National consensus standards are generally updated on a regular cycle, 
and thus the rules initially adopted by OSHA are often out-of-date. To 
update these rules based on the updated consensus standards requires 
rulemaking. OSHA is using a number of different rulemaking approaches 
to update as many of these rules as possible.
    The rules that are addressed in SIPs rulemakings are not simply 
consensus standards updates. Some of the suggestions that were received 
in previous SIPs rulemakings are currently being addressed in either 
specific rulemaking projects for updating of the rule involved (e.g., a 
complete revision of the explosives standard is currently on the 
regulatory agenda), or will be addressed in the consensus standards 
update process. Therefore, it is likely that any comments or 
suggestions related exclusively to consensus standards that are 
submitted in response to this request will be considered under the 
consensus standards update project rather than the SIPs rulemaking.
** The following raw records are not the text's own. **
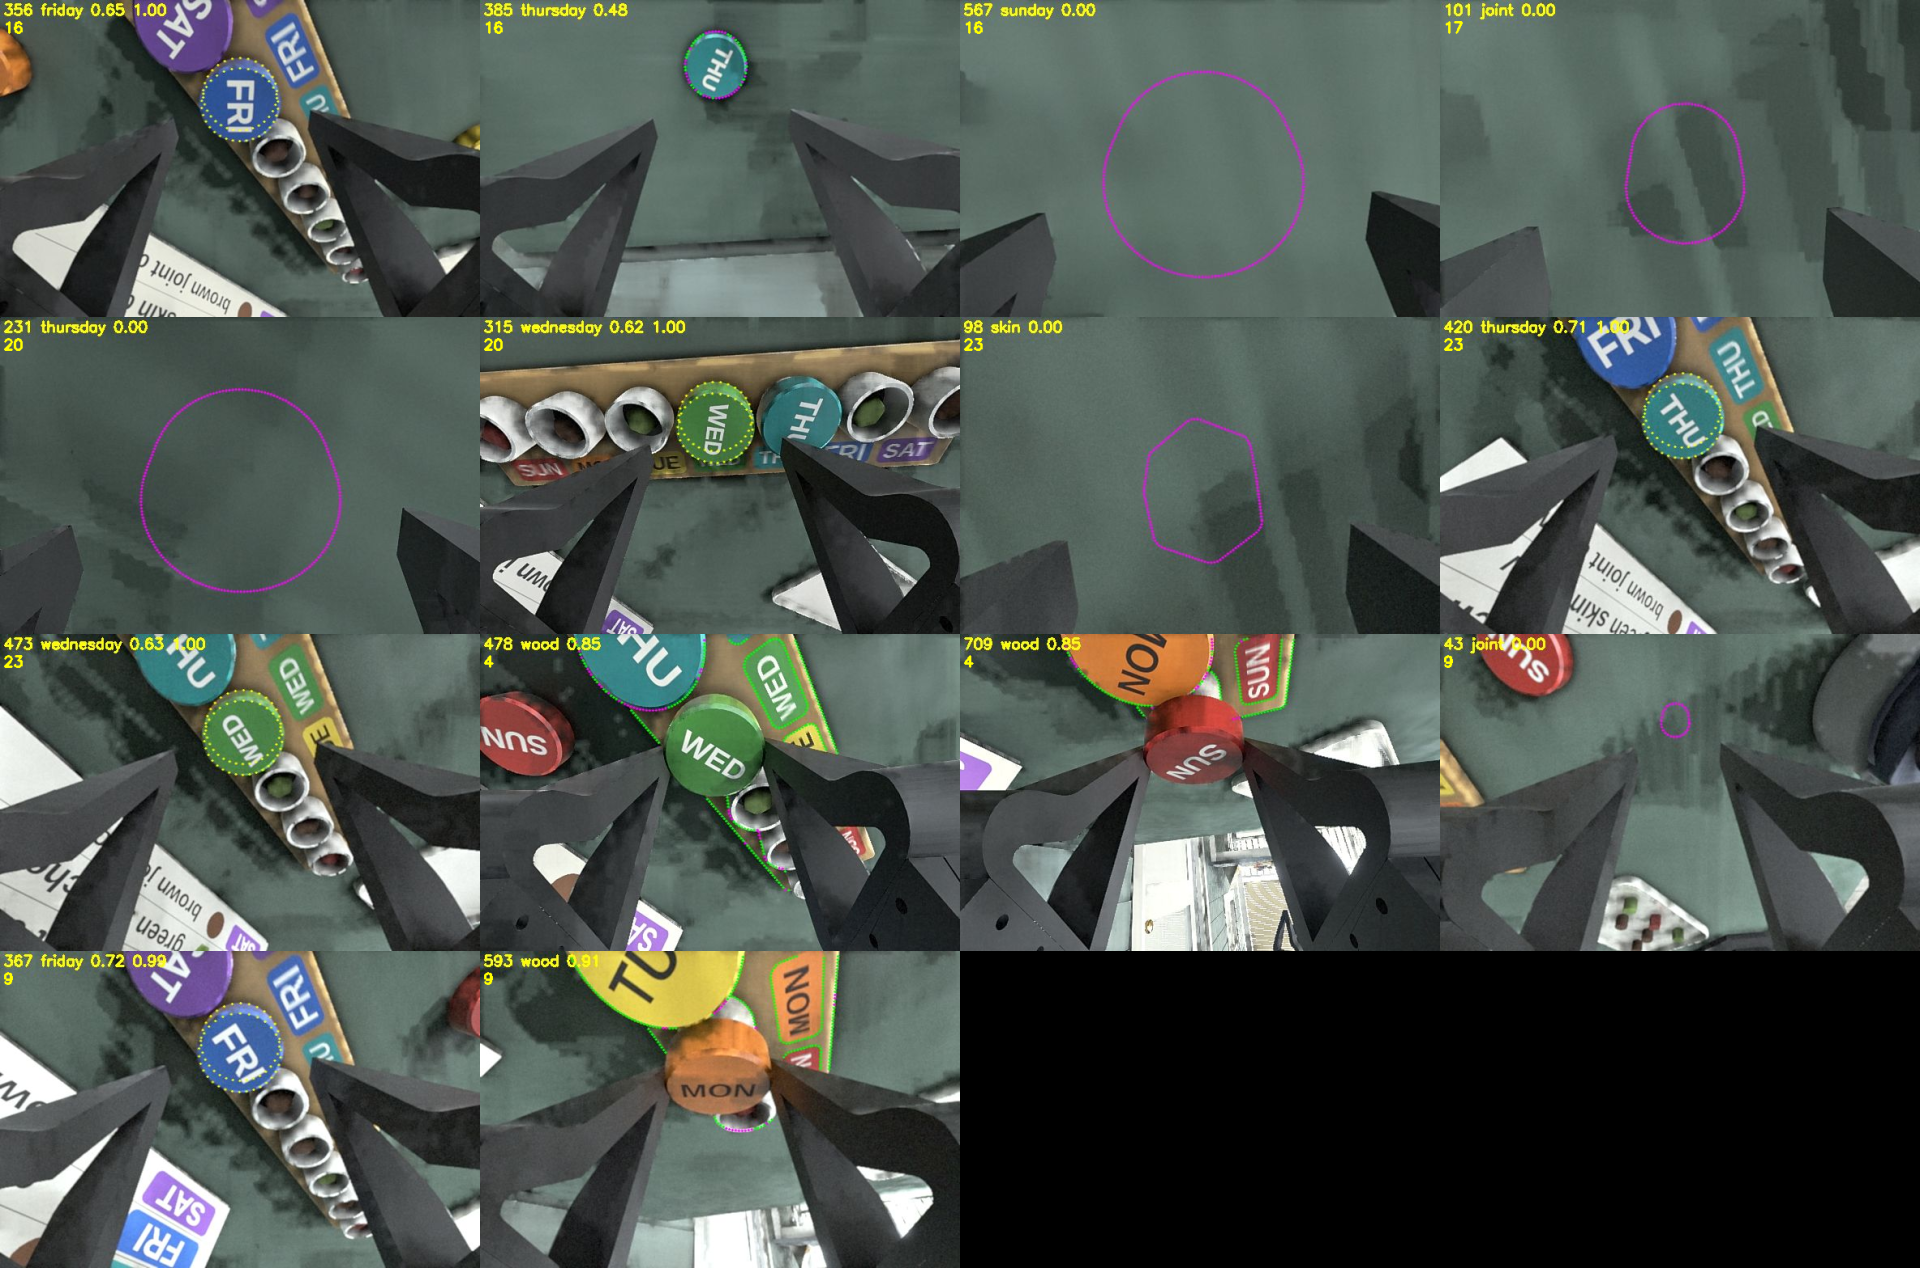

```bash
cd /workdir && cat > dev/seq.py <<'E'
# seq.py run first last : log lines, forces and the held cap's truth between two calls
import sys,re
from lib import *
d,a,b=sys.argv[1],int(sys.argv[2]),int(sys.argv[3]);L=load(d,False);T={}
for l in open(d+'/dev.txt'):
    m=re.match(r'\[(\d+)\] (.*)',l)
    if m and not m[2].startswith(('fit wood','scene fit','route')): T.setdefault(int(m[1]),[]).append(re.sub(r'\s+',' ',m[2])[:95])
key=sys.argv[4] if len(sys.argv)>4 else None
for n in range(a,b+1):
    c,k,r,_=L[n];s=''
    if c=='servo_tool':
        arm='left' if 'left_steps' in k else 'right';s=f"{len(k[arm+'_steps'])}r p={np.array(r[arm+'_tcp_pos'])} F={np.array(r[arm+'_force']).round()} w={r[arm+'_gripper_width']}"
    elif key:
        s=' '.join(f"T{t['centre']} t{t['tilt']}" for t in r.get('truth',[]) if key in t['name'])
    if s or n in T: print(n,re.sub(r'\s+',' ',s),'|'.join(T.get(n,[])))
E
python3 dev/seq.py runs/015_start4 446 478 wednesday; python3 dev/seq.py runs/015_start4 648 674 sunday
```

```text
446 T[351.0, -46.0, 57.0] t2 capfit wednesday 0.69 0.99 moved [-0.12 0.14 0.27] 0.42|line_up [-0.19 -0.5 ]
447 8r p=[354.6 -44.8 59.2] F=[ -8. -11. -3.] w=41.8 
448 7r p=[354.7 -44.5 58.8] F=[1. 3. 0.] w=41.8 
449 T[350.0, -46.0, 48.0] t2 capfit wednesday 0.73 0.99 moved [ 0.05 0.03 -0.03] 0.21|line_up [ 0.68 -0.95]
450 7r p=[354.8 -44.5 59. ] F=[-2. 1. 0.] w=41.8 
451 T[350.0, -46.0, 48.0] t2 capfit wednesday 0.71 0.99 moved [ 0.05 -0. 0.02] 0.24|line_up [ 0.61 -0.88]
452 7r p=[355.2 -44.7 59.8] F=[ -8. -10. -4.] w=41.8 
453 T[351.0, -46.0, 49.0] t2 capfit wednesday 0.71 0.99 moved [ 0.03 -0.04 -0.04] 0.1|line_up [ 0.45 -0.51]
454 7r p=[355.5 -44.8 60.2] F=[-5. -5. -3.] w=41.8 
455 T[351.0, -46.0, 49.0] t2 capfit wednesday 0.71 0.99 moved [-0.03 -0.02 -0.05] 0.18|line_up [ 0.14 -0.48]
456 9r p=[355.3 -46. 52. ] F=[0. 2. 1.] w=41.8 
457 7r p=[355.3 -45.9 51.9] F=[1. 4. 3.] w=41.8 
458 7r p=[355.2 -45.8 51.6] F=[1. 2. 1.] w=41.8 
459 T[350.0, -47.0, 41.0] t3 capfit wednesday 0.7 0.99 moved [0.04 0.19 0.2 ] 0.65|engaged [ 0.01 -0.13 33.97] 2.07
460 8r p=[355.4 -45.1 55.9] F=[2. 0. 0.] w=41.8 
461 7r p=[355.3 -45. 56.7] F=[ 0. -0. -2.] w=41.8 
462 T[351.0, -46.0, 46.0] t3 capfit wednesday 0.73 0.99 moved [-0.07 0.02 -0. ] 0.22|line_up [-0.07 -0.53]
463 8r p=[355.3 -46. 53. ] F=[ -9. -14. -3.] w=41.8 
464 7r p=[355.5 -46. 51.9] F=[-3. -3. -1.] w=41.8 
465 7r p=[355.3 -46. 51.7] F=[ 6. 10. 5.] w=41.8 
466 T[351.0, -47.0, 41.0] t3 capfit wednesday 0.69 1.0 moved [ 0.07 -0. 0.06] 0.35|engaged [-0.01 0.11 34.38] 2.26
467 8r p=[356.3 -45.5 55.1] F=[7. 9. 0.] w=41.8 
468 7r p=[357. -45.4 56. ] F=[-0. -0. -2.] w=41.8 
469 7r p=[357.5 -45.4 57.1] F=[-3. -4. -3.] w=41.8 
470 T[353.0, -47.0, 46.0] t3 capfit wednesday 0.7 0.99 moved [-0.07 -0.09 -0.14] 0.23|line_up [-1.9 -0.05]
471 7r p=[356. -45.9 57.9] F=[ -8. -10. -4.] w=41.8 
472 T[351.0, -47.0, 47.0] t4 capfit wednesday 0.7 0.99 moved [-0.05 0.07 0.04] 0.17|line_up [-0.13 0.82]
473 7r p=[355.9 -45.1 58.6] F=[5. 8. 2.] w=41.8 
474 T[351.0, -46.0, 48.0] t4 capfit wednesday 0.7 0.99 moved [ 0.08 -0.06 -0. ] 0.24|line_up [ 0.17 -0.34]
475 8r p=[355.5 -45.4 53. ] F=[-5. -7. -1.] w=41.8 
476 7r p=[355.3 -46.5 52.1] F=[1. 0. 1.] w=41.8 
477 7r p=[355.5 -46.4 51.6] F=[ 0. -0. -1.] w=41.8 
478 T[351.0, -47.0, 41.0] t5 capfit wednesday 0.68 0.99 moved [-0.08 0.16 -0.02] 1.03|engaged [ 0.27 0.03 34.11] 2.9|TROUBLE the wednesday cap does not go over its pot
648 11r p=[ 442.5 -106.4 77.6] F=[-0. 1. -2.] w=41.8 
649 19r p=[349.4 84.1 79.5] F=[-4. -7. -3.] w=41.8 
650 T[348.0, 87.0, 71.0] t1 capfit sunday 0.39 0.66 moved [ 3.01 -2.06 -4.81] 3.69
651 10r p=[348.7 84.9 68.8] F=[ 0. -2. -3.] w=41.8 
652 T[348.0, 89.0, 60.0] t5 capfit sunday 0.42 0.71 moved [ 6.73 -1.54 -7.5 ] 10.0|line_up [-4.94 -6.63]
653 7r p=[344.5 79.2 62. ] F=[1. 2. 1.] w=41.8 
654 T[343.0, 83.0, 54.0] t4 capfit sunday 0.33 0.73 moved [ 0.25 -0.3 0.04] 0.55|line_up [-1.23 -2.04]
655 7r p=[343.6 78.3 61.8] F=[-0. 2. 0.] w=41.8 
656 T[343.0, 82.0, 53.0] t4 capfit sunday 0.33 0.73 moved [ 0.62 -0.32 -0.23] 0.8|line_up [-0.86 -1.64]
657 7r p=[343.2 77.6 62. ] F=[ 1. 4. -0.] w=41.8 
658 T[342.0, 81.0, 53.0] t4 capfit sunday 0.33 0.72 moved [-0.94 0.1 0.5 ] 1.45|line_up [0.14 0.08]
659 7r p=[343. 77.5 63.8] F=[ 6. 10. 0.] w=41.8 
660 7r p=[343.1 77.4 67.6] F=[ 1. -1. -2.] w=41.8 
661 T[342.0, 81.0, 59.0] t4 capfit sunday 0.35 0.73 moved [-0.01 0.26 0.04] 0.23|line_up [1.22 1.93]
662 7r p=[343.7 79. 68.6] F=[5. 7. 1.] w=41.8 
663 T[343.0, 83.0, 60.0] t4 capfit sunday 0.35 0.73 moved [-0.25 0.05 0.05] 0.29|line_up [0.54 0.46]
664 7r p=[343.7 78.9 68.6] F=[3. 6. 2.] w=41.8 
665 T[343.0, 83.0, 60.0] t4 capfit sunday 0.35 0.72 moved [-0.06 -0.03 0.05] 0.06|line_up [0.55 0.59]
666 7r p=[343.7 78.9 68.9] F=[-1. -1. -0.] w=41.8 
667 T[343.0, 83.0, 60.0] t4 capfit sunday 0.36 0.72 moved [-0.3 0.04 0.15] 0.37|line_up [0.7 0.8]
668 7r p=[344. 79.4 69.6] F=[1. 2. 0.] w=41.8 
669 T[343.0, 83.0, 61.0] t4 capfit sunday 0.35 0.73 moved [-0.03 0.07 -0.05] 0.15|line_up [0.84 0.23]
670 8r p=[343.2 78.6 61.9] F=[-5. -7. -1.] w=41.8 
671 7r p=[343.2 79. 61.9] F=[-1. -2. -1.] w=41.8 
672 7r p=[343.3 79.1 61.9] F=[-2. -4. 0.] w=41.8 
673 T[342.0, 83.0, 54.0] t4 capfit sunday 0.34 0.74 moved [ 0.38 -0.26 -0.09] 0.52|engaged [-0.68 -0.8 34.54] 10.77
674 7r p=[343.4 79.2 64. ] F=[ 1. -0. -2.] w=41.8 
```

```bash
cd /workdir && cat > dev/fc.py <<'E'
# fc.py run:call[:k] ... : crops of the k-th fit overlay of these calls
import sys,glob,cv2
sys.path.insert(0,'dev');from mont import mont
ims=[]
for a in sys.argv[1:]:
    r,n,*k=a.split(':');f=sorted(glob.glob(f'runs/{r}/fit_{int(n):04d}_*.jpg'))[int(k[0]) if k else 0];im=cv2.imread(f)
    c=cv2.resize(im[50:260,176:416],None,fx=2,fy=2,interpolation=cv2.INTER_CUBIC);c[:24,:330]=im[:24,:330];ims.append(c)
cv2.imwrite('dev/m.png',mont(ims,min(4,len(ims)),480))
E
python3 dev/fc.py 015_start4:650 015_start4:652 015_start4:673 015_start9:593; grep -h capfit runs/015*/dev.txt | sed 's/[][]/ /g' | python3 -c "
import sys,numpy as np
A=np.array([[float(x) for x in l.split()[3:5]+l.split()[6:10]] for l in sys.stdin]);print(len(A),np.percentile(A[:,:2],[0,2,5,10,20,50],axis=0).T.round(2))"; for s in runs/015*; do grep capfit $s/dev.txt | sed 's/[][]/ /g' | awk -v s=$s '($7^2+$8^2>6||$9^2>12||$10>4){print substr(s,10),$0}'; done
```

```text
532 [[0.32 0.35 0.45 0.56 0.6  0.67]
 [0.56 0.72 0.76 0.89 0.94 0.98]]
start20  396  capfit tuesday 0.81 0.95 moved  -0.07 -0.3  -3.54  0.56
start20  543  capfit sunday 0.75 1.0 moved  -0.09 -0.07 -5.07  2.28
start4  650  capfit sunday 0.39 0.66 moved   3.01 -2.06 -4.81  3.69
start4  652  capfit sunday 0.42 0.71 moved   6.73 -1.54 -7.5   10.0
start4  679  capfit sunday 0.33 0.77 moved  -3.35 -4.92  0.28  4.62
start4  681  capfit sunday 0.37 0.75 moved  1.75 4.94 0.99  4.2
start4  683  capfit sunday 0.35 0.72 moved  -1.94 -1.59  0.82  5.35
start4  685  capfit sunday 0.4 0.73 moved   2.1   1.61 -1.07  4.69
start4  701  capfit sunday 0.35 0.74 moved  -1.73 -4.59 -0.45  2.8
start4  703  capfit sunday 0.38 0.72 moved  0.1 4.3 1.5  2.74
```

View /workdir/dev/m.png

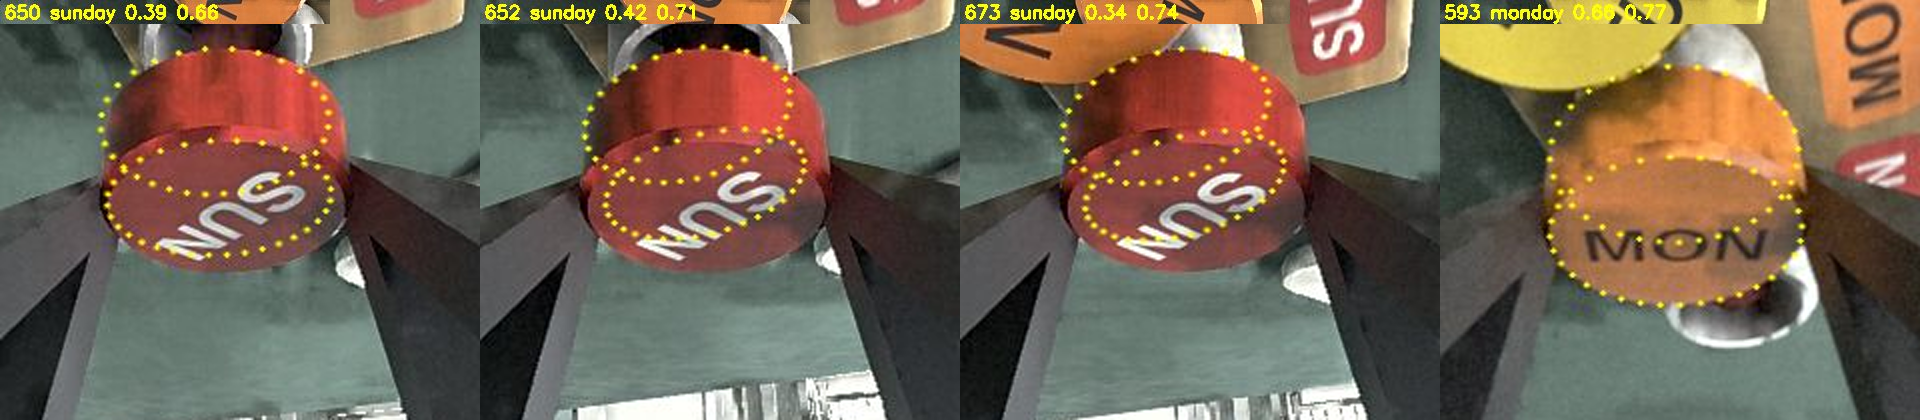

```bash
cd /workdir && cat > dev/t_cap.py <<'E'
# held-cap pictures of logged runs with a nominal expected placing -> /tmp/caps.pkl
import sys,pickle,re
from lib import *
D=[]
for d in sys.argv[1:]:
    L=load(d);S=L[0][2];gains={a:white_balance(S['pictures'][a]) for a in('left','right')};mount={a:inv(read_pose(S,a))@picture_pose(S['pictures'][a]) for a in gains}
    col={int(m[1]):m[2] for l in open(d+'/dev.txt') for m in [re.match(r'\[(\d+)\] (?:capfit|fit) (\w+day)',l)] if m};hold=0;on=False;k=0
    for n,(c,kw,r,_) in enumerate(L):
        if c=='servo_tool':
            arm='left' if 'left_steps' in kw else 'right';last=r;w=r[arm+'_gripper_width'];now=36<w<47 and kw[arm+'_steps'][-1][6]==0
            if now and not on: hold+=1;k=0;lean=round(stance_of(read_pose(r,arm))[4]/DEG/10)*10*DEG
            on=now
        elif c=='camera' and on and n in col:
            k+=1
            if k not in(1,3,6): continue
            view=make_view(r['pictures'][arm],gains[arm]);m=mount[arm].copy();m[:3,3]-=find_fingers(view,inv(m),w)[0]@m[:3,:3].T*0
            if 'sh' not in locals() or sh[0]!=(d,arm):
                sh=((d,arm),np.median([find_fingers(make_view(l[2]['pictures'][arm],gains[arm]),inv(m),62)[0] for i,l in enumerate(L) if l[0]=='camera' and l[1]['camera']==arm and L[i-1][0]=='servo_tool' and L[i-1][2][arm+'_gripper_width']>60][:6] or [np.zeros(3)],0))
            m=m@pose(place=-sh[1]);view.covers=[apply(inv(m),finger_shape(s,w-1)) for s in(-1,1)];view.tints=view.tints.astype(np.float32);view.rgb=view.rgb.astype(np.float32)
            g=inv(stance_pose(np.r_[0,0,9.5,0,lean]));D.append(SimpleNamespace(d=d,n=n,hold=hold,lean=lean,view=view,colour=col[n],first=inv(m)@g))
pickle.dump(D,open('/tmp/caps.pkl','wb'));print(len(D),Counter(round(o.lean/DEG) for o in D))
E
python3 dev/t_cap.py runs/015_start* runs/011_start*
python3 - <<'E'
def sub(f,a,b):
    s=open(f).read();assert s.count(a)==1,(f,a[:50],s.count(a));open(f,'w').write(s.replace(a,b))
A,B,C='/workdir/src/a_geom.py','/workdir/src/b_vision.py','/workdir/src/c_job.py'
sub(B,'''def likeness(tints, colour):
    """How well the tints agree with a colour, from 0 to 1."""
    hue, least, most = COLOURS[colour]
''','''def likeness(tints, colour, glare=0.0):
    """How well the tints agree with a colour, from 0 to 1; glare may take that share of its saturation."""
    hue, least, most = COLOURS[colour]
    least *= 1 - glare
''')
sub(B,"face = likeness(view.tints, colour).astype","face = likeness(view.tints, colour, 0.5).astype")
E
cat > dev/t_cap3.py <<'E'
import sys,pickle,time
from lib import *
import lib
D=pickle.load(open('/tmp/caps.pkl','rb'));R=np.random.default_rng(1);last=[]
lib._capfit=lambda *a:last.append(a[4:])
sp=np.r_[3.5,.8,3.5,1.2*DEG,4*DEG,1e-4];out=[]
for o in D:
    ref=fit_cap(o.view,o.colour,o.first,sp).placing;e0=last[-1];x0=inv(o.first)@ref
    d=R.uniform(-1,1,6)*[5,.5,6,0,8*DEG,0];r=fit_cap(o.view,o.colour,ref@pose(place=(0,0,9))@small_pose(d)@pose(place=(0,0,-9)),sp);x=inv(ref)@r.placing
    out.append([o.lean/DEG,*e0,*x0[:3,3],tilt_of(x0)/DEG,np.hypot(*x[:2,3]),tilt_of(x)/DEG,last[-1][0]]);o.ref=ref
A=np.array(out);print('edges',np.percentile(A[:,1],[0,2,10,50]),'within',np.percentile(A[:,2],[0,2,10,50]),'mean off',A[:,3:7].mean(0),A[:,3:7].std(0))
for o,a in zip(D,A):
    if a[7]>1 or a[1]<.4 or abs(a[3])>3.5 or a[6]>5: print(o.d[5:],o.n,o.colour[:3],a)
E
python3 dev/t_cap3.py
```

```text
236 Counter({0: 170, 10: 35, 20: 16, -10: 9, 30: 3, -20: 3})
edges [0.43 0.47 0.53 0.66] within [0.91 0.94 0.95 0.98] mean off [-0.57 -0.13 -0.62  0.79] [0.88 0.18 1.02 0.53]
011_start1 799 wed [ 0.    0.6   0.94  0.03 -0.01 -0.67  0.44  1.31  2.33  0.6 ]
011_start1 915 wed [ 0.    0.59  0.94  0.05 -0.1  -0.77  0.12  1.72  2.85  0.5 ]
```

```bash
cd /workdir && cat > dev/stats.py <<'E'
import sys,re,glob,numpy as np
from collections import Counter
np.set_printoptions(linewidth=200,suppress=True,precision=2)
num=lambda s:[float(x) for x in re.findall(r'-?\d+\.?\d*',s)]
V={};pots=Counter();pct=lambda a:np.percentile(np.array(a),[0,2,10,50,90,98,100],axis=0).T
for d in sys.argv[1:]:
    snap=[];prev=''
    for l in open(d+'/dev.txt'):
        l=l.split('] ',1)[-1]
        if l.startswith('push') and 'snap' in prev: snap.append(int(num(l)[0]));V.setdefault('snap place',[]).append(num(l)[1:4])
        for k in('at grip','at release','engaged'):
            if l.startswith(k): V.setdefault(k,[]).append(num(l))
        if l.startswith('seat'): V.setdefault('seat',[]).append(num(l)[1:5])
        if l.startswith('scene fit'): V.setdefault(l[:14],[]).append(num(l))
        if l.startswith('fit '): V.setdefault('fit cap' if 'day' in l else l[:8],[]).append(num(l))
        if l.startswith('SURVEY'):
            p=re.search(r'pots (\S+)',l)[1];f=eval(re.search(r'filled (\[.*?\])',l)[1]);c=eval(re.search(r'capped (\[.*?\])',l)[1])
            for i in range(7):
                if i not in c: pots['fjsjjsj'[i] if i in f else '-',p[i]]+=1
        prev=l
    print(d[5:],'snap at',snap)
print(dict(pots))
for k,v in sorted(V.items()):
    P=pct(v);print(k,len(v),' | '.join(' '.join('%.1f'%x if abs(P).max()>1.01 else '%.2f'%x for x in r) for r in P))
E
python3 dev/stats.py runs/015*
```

    OSHA has identified numerous standards as potential candidates for 
improvement in SIPs III based on the Agency's review of its standards, 
suggestions and comments from the public, or recommendations from the 
Office of Management and Budget (OMB). The OMB recommendations were 
based on comments they received on Regulatory Reform of the U.S. 
Manufacturing Sector (2005).\1\ Many commenters during the SIPs II

[[Page 76625]]

rulemaking process applauded the SIPs process and OSHA for its 
``efforts to streamline and improve its health standards by removing or 
revising requirements that are outdated, duplicative, or inconsistent'' 
(Ex. 3-5, 3-10, 3-11, and 3-13 to Docket S-778A).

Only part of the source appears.